La première version publiée de cet article partait sur une mauvaise traduction qui a créé une confusion regrettable. La technique développée par les chercheurs utilisent les ondes acoustiques et non pas le «son des vagues». Toutes nos excuses aux lecteurs et nos remerciements au commentateur nous l'ayant signalé.

Les chercheurs de l'université de Carnegie-Mellon et de Pennsylvanie ont presque fini de mettre au point une manière de dépister le cancer via des ondes acoustiques. Les scientifiques ont présenté lundi 6 avril, notamment sur le site de l'université de Carnegie-Mellon, les résultats de leurs travaux. Selon l'étude, reprise par Fusion, la méthode devrait «rendre possible non seulement une analyse plus précise et exhaustive des cellules cancéreuses, mais également offrir, potentiellement, de meilleurs traitements contre le cancer, en utilisant des tests moins intrusifs pour l'organisme, prenant en compte la difficulté des patients cancéreux à résister à la chimiothérapie, et permettant des détections plus précoces».

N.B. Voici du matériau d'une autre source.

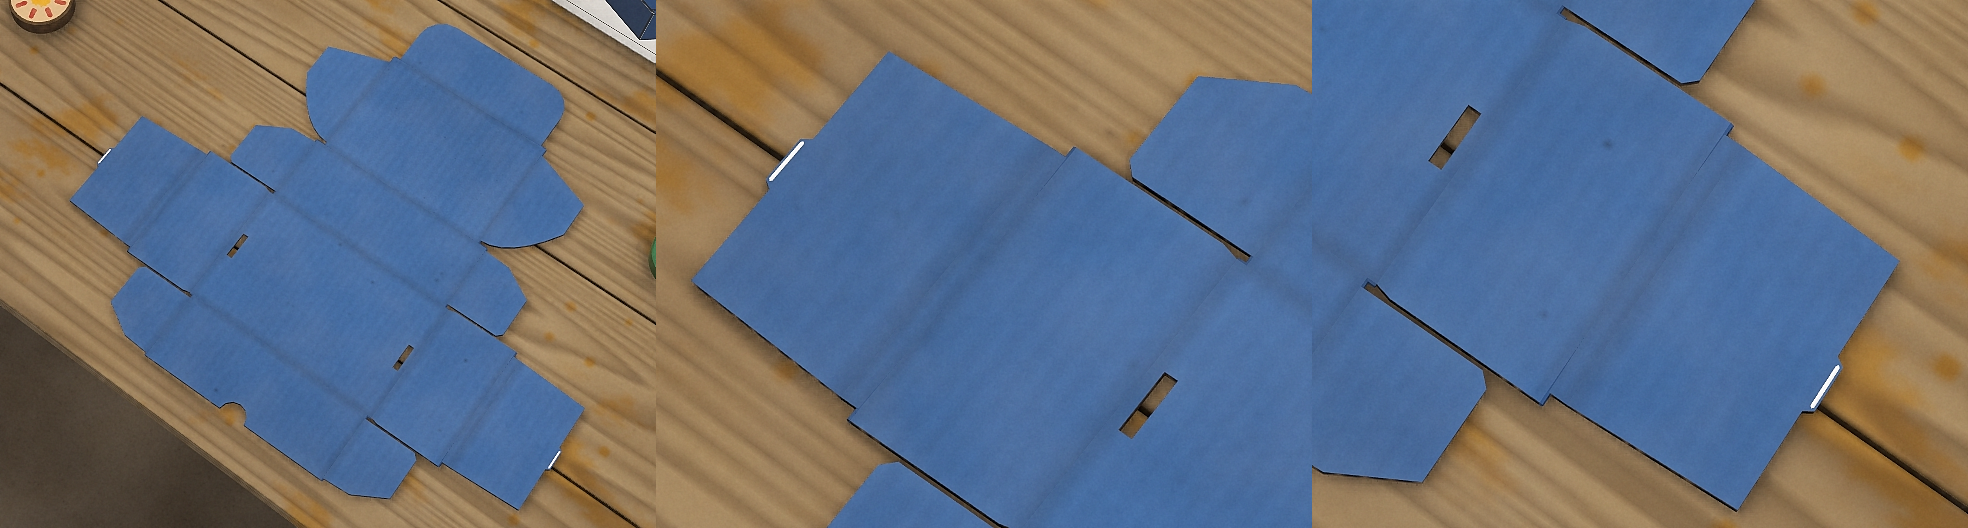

Au cours d'un test sanguin, les scientifiques émettent de micro-ondes sonores via deux transducteurs alors que des cellules, parmi lesquelles se trouvent des leucocytes (globules blancs) et, potentiellement, des cellules cancéreuses circulent le long de ce que Fusion décrit comme un «canal». Au contact de l'onde acoustique, les cellules sont légèrement déviées. Suivant leurs tailles, densités ou leurs volumes, leurs trajectoires changent. Difformes par rapport aux autres, les cellules malades changent de direction et peuvent ainsi être isolées par les scientifiques (voir vidéo ci-dessous).

Une méthode douce rendant la recherche plus simple

Les scientifiques sont parvenus à multiplier par vingt la vitesse du premier modèle qu’ils avaient présenté l’an dernier. La méthode est donc presque adaptée à un test de dépistage classique, s’il on en croit le site de l’institut de technologie du Massachusetts. Un des gros avantages de cette méthode est aussi d’éviter l’usage d’anticorps dans les dépistages. Utilisés pour permettre de concentrer un dépistage sur le sang humain, comme l'explique le Figaro, ceux-ci peuvent perturber la structure et composition chimique des cellules cancéreuses.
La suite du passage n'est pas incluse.